Est-il mort, comme les autorités algériennes l'ont annoncé à plusieurs reprises, la dernière fois en juin 2004 ? C'est peu probable. Aussi longtemps que des photos du cadavre d'Abdelmalek Droukdal n'auront pas été montrées, on pourra tenir pour infondées les rumeurs de son décès lors d'un affrontement avec les forces de sécurité algériennes. C'est en tout cas la position de Matthieu Guidère, enseignant à l'université de Genève et spécialiste d'Al-Qaida au Maghreb islamique (AQMI). Cet agrégé d'arabe consacre plusieurs pages au dirigeant de la "franchise" du mouvement d'Oussama Ben Laden au Maghreb, dans son ouvrage Al-Qaida à la conquête du Maghreb (éd. du Rocher, 2007).
Droukdal est né le 20 avril 1970 dans le village de Zayan, non loin de Blida, à une cinquantaine de kilomètres d'Alger. C'est un élève sans histoire, qui obtient son baccalauréat en 1989. Il s'oriente ensuite vers des études d'ingénieur à l'université de Blida. On est au début des années 1990. C'est le moment où le Front islamique de salut (FIS) se voit voler la victoire aux élections législatives par l'armée algérienne et entre en confrontation directe avec le pouvoir. Une guerre civile meurtrière va déchirer l'Algérie pendant dix ans. Comme beaucoup de ses compatriotes, Droukdal sympathise avec le FIS. Il intègre le mouvement en 1992, rejoint le maquis un an plus tard, et entre en clandestinité en 1993, dans les rangs des Groupes islamiques armés (GIA). Il a 23 ans.
On lui confie la mission de fabriquer des explosifs. Il devient "chef des ateliers de production militaire" d'un important bataillon. Petit à petit, il grimpe les échelons du mouvement, est nommé chef de section, puis de zone. Il rejoint le Groupe salafiste pour la prédication et le combat (GSPC) lors de sa création en 1998 par Hassan Hattab, et entre au "conseil des chefs" trois ans plus tard.

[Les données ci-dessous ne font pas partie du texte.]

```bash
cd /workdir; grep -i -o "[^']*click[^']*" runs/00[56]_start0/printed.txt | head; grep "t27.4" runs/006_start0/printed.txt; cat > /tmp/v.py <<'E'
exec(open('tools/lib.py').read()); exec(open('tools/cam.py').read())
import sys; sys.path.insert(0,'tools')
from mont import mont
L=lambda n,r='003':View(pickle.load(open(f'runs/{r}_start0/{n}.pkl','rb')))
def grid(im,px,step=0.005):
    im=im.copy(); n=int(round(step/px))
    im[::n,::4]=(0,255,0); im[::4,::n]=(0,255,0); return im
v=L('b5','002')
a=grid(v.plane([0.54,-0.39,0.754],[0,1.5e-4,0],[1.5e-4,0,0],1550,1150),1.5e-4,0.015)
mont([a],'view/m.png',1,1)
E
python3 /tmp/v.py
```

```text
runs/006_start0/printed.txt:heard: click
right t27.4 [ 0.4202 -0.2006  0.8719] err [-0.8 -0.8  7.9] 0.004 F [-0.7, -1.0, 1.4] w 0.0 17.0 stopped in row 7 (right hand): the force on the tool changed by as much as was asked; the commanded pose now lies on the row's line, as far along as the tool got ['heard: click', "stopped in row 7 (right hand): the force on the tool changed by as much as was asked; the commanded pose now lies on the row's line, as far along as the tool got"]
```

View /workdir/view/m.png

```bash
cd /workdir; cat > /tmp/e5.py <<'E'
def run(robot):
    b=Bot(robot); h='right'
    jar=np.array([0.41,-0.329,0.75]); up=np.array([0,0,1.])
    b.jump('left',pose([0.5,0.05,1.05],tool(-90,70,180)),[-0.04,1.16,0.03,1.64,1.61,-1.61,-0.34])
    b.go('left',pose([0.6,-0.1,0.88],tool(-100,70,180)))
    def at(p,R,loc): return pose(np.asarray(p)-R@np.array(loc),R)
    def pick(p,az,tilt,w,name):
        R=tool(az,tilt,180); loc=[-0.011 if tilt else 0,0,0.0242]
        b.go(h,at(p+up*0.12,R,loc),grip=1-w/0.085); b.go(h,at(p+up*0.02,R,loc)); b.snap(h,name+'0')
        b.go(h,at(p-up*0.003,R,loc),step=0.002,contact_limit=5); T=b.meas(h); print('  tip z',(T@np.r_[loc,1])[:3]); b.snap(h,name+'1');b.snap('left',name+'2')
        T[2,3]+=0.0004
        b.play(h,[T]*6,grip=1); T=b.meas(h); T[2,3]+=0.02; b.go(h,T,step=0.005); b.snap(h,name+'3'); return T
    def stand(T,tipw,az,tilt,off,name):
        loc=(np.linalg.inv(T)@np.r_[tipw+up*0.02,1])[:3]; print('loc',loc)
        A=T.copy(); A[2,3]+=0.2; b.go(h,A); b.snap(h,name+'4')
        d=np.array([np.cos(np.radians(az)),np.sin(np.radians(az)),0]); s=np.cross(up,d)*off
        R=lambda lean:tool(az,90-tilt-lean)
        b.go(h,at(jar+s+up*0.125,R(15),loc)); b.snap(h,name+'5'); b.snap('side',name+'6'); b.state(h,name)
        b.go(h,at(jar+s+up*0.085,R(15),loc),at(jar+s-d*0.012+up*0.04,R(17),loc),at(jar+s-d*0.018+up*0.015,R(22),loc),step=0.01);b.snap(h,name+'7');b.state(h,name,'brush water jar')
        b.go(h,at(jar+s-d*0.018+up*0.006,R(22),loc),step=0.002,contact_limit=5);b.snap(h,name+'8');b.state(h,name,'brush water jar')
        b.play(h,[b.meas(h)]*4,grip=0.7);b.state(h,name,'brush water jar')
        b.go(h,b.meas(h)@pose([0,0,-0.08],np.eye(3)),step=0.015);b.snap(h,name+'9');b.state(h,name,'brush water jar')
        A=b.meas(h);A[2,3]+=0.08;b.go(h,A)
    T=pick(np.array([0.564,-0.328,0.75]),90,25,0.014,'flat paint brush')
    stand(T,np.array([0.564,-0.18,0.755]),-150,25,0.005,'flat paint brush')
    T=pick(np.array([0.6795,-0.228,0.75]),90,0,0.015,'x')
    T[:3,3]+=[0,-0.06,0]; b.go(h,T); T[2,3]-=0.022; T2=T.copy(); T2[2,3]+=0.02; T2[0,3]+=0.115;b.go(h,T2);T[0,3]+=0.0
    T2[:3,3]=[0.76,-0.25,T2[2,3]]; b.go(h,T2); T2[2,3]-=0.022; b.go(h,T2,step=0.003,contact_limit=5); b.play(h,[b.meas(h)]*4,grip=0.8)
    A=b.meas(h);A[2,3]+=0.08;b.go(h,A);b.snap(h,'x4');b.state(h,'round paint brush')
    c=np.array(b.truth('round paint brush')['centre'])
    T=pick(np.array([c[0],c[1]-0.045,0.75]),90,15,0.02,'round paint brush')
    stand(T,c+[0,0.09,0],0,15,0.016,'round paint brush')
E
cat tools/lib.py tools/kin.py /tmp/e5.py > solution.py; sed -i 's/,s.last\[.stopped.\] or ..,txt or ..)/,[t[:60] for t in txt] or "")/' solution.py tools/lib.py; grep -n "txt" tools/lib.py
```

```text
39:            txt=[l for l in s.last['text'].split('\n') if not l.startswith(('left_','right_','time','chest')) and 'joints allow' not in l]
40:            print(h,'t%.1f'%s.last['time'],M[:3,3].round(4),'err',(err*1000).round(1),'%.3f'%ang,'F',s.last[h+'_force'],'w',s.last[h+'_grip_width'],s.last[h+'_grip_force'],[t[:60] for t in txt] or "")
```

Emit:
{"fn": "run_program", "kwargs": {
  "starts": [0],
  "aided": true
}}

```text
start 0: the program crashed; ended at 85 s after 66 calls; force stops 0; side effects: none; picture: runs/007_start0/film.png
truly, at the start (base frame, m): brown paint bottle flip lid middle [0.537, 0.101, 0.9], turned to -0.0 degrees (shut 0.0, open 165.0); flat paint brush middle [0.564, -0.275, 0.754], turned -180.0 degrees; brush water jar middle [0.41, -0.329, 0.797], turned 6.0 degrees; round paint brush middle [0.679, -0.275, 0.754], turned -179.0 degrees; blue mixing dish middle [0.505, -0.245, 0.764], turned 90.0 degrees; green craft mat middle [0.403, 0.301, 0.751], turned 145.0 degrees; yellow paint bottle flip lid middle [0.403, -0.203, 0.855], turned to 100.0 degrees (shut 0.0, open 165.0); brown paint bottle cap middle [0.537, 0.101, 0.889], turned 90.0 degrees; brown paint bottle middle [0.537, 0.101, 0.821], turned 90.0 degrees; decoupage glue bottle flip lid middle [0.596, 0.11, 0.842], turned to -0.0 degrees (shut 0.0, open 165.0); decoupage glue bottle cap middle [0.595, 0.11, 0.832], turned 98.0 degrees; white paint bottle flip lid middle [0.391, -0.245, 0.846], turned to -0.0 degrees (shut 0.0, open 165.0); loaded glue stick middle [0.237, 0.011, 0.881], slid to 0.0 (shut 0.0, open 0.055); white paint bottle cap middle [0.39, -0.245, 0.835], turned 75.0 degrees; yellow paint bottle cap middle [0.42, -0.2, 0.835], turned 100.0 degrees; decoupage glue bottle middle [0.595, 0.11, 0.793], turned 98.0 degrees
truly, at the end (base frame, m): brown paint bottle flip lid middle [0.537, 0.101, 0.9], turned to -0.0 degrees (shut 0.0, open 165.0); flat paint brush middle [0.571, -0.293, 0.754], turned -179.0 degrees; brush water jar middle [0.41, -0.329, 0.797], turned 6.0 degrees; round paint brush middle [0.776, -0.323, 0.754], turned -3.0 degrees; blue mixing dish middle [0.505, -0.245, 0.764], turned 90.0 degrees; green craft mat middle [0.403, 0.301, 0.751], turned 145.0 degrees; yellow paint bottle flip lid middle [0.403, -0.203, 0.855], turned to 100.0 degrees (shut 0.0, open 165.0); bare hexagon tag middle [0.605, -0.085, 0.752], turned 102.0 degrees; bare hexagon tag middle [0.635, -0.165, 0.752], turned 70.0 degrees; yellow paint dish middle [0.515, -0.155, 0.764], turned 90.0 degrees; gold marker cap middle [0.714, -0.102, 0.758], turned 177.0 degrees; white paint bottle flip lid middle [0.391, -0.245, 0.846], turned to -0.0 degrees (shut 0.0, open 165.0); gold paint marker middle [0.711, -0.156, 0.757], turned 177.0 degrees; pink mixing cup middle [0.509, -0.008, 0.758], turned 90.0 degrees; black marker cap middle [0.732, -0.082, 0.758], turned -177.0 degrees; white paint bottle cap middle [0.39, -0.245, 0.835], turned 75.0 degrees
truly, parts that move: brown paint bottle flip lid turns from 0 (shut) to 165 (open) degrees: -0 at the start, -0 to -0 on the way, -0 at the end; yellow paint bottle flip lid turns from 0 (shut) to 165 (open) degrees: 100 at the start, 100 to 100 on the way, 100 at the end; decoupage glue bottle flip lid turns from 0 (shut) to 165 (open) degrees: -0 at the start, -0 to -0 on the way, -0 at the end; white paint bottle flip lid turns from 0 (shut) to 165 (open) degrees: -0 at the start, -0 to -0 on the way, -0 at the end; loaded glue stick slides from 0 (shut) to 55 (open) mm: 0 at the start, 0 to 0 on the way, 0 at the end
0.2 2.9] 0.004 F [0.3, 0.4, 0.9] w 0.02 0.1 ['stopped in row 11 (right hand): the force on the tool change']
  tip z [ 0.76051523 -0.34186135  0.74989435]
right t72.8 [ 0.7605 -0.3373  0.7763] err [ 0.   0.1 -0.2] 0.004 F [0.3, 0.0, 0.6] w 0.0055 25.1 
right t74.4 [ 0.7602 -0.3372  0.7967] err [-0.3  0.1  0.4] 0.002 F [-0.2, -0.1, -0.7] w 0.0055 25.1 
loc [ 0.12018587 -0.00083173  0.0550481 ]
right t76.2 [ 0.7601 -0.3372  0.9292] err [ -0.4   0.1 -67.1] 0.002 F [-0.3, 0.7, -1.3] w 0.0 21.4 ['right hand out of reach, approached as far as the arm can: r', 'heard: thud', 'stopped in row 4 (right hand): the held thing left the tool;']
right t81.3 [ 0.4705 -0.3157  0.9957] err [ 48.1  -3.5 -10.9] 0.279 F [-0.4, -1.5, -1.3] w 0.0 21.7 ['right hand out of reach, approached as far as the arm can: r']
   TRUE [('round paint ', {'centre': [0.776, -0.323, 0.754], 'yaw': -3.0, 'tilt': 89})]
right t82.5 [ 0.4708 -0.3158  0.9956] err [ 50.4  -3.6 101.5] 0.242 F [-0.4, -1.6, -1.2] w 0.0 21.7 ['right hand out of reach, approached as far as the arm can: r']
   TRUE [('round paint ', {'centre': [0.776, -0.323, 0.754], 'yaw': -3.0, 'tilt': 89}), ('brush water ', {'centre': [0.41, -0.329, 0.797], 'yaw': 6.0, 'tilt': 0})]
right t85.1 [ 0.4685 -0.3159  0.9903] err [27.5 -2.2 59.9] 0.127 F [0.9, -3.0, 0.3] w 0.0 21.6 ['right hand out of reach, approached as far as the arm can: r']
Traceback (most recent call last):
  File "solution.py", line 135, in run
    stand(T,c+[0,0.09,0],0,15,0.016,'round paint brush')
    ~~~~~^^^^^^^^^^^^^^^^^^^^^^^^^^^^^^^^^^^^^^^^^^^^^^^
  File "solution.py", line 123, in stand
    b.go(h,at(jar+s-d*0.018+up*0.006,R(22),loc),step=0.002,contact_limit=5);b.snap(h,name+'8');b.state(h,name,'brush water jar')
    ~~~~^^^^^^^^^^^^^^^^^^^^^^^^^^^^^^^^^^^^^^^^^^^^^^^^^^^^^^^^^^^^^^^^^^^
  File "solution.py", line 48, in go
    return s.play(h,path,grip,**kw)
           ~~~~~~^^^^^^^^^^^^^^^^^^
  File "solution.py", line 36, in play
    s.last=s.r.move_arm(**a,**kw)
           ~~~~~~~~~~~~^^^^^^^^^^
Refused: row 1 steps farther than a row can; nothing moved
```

En 2003, Hattab est écarté de la direction du GSPC pour divergence de vues avec ses compagnons. Il est remplacé par Abou Ibrahim, alias Nabil Sahraoui. Un an plus tard, à l'été 2004, Abou Ibrahim est abattu par l'armée algérienne et Droukdal lui succède.
Il choisit un nom de guerre significatif de son engagement dans le djihad : Abou MoussabAbd Al-Wadoud, du nom du fameux chef d'Al-Qaida en Irak, Zarkaoui, tué près de Bagdad en 2006, et de celui d'un compagnon du prophète Mahomet.
Droukdal envoie des Algériens combattre en Irak - environ 200 - et porte la lutte en dehors de l'Algérie, sans cesser de combattre le régime en place à Alger. En juin et juillet 2005, il mène une opération militaire en Mauritanie. Six mois plus tard, il obtient la garantie d'Al-Qaida de pouvoir intégrer le mouvement d'Oussama Ben Laden sous certaines conditions. Il passe l'année suivante à réformer le GSPC. Le 11 septembre 2006, Ayman Al-Zawahiri annonce l'allégeance du GSPC. En janvier 2007, Ben Laden ordonne le changement de nom du GSPC. Celui-ci se transforme en Al-Qaida au pays du Maghreb islamique. Abou Moussab Abd Al-Wadoud, alias Droukdal, commence à signer ses communiqués du titre d'émir d'Al-Qaida au pays du Maghreb islamique, que la presse, par commodité, raccourcira en Al-Qaida au Maghreb islamique.